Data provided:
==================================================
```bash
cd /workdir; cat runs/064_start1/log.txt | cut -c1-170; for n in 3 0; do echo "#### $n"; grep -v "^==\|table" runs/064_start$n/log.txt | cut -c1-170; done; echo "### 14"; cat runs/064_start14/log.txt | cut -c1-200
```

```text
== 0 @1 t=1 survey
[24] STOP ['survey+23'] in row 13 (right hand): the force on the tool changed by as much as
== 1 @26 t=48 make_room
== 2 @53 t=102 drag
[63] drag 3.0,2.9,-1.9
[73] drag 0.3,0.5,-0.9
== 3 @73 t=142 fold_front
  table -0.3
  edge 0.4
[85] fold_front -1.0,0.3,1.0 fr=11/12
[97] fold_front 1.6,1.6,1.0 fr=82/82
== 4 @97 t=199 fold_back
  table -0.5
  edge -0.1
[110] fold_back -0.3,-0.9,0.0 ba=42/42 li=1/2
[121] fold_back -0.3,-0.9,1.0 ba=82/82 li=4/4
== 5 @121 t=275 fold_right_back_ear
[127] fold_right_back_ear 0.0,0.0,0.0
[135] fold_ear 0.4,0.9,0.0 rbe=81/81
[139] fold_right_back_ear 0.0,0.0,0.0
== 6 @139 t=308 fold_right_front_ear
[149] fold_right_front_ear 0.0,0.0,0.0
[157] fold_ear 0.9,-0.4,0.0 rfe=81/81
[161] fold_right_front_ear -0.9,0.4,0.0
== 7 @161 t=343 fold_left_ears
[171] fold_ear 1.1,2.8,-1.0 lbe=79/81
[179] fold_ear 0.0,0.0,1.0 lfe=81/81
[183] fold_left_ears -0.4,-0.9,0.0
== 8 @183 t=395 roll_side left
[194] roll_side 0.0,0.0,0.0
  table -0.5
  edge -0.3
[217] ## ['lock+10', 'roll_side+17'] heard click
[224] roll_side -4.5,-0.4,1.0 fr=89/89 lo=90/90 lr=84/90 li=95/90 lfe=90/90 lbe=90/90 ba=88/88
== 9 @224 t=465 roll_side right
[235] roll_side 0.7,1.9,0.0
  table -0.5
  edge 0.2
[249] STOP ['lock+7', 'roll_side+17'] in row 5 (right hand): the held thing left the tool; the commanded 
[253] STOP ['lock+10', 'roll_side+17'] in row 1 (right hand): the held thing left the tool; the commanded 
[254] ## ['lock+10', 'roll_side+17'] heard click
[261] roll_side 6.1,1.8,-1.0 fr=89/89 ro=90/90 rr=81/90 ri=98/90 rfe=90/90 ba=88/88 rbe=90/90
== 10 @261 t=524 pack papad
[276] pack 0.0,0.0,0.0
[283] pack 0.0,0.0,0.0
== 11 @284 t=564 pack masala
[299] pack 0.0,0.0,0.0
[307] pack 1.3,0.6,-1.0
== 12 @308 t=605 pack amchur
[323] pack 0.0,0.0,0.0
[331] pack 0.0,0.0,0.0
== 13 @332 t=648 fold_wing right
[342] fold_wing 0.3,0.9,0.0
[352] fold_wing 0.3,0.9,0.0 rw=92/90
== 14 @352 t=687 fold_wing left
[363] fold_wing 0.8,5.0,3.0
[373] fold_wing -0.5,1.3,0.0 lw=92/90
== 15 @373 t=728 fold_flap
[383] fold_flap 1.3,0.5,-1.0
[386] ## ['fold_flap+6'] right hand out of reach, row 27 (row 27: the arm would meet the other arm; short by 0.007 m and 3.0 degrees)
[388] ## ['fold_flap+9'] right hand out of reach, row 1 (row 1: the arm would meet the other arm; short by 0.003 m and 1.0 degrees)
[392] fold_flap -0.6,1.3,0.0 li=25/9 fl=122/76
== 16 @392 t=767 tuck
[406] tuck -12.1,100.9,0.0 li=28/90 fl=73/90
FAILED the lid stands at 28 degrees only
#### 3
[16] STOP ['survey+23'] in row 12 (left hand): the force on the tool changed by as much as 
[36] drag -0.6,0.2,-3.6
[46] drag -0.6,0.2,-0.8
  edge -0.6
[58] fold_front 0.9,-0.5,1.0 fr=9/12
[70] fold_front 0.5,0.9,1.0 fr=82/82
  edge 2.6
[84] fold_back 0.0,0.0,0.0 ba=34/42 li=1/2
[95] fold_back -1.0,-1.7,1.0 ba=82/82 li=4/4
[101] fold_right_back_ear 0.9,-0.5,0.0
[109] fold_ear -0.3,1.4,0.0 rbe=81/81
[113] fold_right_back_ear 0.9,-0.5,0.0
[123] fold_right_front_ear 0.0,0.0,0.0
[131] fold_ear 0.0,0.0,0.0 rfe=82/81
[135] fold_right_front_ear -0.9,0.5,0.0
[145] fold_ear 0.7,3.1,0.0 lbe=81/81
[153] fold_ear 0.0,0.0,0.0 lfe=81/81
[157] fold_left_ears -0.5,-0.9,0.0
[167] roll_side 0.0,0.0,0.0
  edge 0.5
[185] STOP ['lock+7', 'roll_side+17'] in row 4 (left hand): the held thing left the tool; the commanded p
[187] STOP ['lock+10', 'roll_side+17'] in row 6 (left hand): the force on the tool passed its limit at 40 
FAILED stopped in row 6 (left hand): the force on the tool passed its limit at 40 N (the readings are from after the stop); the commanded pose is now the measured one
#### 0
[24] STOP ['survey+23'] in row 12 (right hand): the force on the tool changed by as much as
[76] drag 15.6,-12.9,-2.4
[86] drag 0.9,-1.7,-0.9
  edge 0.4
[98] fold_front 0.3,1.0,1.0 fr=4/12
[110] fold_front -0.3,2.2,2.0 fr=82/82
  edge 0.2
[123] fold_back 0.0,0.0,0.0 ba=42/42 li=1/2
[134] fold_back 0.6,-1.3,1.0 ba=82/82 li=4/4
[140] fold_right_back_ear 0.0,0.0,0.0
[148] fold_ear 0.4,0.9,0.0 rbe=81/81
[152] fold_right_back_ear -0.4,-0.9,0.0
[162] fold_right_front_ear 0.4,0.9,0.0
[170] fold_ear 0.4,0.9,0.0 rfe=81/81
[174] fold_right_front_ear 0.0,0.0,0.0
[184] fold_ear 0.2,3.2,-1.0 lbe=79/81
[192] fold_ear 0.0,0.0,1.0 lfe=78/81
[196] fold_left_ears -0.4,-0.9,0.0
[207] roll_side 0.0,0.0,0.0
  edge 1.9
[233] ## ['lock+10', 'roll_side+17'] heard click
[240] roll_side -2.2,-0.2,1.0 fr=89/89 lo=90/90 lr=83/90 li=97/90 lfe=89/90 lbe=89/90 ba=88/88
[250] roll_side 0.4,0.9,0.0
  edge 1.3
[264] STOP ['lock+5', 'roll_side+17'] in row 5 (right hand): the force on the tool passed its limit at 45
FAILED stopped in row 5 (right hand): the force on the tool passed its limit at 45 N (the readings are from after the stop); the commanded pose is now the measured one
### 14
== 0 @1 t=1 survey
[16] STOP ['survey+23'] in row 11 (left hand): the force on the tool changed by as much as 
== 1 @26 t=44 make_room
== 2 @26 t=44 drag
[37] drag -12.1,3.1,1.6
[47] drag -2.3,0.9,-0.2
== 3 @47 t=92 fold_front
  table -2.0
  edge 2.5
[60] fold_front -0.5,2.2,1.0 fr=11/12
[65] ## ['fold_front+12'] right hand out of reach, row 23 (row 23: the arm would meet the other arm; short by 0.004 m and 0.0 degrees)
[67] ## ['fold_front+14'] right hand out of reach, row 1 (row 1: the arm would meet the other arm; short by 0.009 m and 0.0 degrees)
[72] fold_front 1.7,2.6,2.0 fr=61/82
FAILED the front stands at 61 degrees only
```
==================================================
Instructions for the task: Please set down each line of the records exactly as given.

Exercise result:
```bash
cd /workdir; cat runs/064_start1/log.txt | cut -c1-170; for n in 3 0; do echo "#### $n"; grep -v "^==\|table" runs/064_start$n/log.txt | cut -c1-170; done; echo "### 14"; cat runs/064_start14/log.txt | cut -c1-200
```

```text
== 0 @1 t=1 survey
[24] STOP ['survey+23'] in row 13 (right hand): the force on the tool changed by as much as
== 1 @26 t=48 make_room
== 2 @53 t=102 drag
[63] drag 3.0,2.9,-1.9
[73] drag 0.3,0.5,-0.9
== 3 @73 t=142 fold_front
  table -0.3
  edge 0.4
[85] fold_front -1.0,0.3,1.0 fr=11/12
[97] fold_front 1.6,1.6,1.0 fr=82/82
== 4 @97 t=199 fold_back
  table -0.5
  edge -0.1
[110] fold_back -0.3,-0.9,0.0 ba=42/42 li=1/2
[121] fold_back -0.3,-0.9,1.0 ba=82/82 li=4/4
== 5 @121 t=275 fold_right_back_ear
[127] fold_right_back_ear 0.0,0.0,0.0
[135] fold_ear 0.4,0.9,0.0 rbe=81/81
[139] fold_right_back_ear 0.0,0.0,0.0
== 6 @139 t=308 fold_right_front_ear
[149] fold_right_front_ear 0.0,0.0,0.0
[157] fold_ear 0.9,-0.4,0.0 rfe=81/81
[161] fold_right_front_ear -0.9,0.4,0.0
== 7 @161 t=343 fold_left_ears
[171] fold_ear 1.1,2.8,-1.0 lbe=79/81
[179] fold_ear 0.0,0.0,1.0 lfe=81/81
[183] fold_left_ears -0.4,-0.9,0.0
== 8 @183 t=395 roll_side left
[194] roll_side 0.0,0.0,0.0
  table -0.5
  edge -0.3
[217] ## ['lock+10', 'roll_side+17'] heard click
[224] roll_side -4.5,-0.4,1.0 fr=89/89 lo=90/90 lr=84/90 li=95/90 lfe=90/90 lbe=90/90 ba=88/88
== 9 @224 t=465 roll_side right
[235] roll_side 0.7,1.9,0.0
  table -0.5
  edge 0.2
[249] STOP ['lock+7', 'roll_side+17'] in row 5 (right hand): the held thing left the tool; the commanded 
[253] STOP ['lock+10', 'roll_side+17'] in row 1 (right hand): the held thing left the tool; the commanded 
[254] ## ['lock+10', 'roll_side+17'] heard click
[261] roll_side 6.1,1.8,-1.0 fr=89/89 ro=90/90 rr=81/90 ri=98/90 rfe=90/90 ba=88/88 rbe=90/90
== 10 @261 t=524 pack papad
[276] pack 0.0,0.0,0.0
[283] pack 0.0,0.0,0.0
== 11 @284 t=564 pack masala
[299] pack 0.0,0.0,0.0
[307] pack 1.3,0.6,-1.0
== 12 @308 t=605 pack amchur
[323] pack 0.0,0.0,0.0
[331] pack 0.0,0.0,0.0
== 13 @332 t=648 fold_wing right
[342] fold_wing 0.3,0.9,0.0
[352] fold_wing 0.3,0.9,0.0 rw=92/90
== 14 @352 t=687 fold_wing left
[363] fold_wing 0.8,5.0,3.0
[373] fold_wing -0.5,1.3,0.0 lw=92/90
== 15 @373 t=728 fold_flap
[383] fold_flap 1.3,0.5,-1.0
[386] ## ['fold_flap+6'] right hand out of reach, row 27 (row 27: the arm would meet the other arm; short by 0.007 m and 3.0 degrees)
[388] ## ['fold_flap+9'] right hand out of reach, row 1 (row 1: the arm would meet the other arm; short by 0.003 m and 1.0 degrees)
[392] fold_flap -0.6,1.3,0.0 li=25/9 fl=122/76
== 16 @392 t=767 tuck
[406] tuck -12.1,100.9,0.0 li=28/90 fl=73/90
FAILED the lid stands at 28 degrees only
#### 3
[16] STOP ['survey+23'] in row 12 (left hand): the force on the tool changed by as much as 
[36] drag -0.6,0.2,-3.6
[46] drag -0.6,0.2,-0.8
  edge -0.6
[58] fold_front 0.9,-0.5,1.0 fr=9/12
[70] fold_front 0.5,0.9,1.0 fr=82/82
  edge 2.6
[84] fold_back 0.0,0.0,0.0 ba=34/42 li=1/2
[95] fold_back -1.0,-1.7,1.0 ba=82/82 li=4/4
[101] fold_right_back_ear 0.9,-0.5,0.0
[109] fold_ear -0.3,1.4,0.0 rbe=81/81
[113] fold_right_back_ear 0.9,-0.5,0.0
[123] fold_right_front_ear 0.0,0.0,0.0
[131] fold_ear 0.0,0.0,0.0 rfe=82/81
[135] fold_right_front_ear -0.9,0.5,0.0
[145] fold_ear 0.7,3.1,0.0 lbe=81/81
[153] fold_ear 0.0,0.0,0.0 lfe=81/81
[157] fold_left_ears -0.5,-0.9,0.0
[167] roll_side 0.0,0.0,0.0
  edge 0.5
[185] STOP ['lock+7', 'roll_side+17'] in row 4 (left hand): the held thing left the tool; the commanded p
[187] STOP ['lock+10', 'roll_side+17'] in row 6 (left hand): the force on the tool passed its limit at 40 
FAILED stopped in row 6 (left hand): the force on the tool passed its limit at 40 N (the readings are from after the stop); the commanded pose is now the measured one
#### 0
[24] STOP ['survey+23'] in row 12 (right hand): the force on the tool changed by as much as
[76] drag 15.6,-12.9,-2.4
[86] drag 0.9,-1.7,-0.9
  edge 0.4
[98] fold_front 0.3,1.0,1.0 fr=4/12
[110] fold_front -0.3,2.2,2.0 fr=82/82
  edge 0.2
[123] fold_back 0.0,0.0,0.0 ba=42/42 li=1/2
[134] fold_back 0.6,-1.3,1.0 ba=82/82 li=4/4
[140] fold_right_back_ear 0.0,0.0,0.0
[148] fold_ear 0.4,0.9,0.0 rbe=81/81
[152] fold_right_back_ear -0.4,-0.9,0.0
[162] fold_right_front_ear 0.4,0.9,0.0
[170] fold_ear 0.4,0.9,0.0 rfe=81/81
[174] fold_right_front_ear 0.0,0.0,0.0
[184] fold_ear 0.2,3.2,-1.0 lbe=79/81
[192] fold_ear 0.0,0.0,1.0 lfe=78/81
[196] fold_left_ears -0.4,-0.9,0.0
[207] roll_side 0.0,0.0,0.0
  edge 1.9
[233] ## ['lock+10', 'roll_side+17'] heard click
[240] roll_side -2.2,-0.2,1.0 fr=89/89 lo=90/90 lr=83/90 li=97/90 lfe=89/90 lbe=89/90 ba=88/88
[250] roll_side 0.4,0.9,0.0
  edge 1.3
[264] STOP ['lock+5', 'roll_side+17'] in row 5 (right hand): the force on the tool passed its limit at 45
FAILED stopped in row 5 (right hand): the force on the tool passed its limit at 45 N (the readings are from after the stop); the commanded pose is now the measured one
### 14
== 0 @1 t=1 survey
[16] STOP ['survey+23'] in row 11 (left hand): the force on the tool changed by as much as 
== 1 @26 t=44 make_room
== 2 @26 t=44 drag
[37] drag -12.1,3.1,1.6
[47] drag -2.3,0.9,-0.2
== 3 @47 t=92 fold_front
  table -2.0
  edge 2.5
[60] fold_front -0.5,2.2,1.0 fr=11/12
[65] ## ['fold_front+12'] right hand out of reach, row 23 (row 23: the arm would meet the other arm; short by 0.004 m and 0.0 degrees)
[67] ## ['fold_front+14'] right hand out of reach, row 1 (row 1: the arm would meet the other arm; short by 0.009 m and 0.0 degrees)
[72] fold_front 1.7,2.6,2.0 fr=61/82
FAILED the front stands at 61 degrees only
```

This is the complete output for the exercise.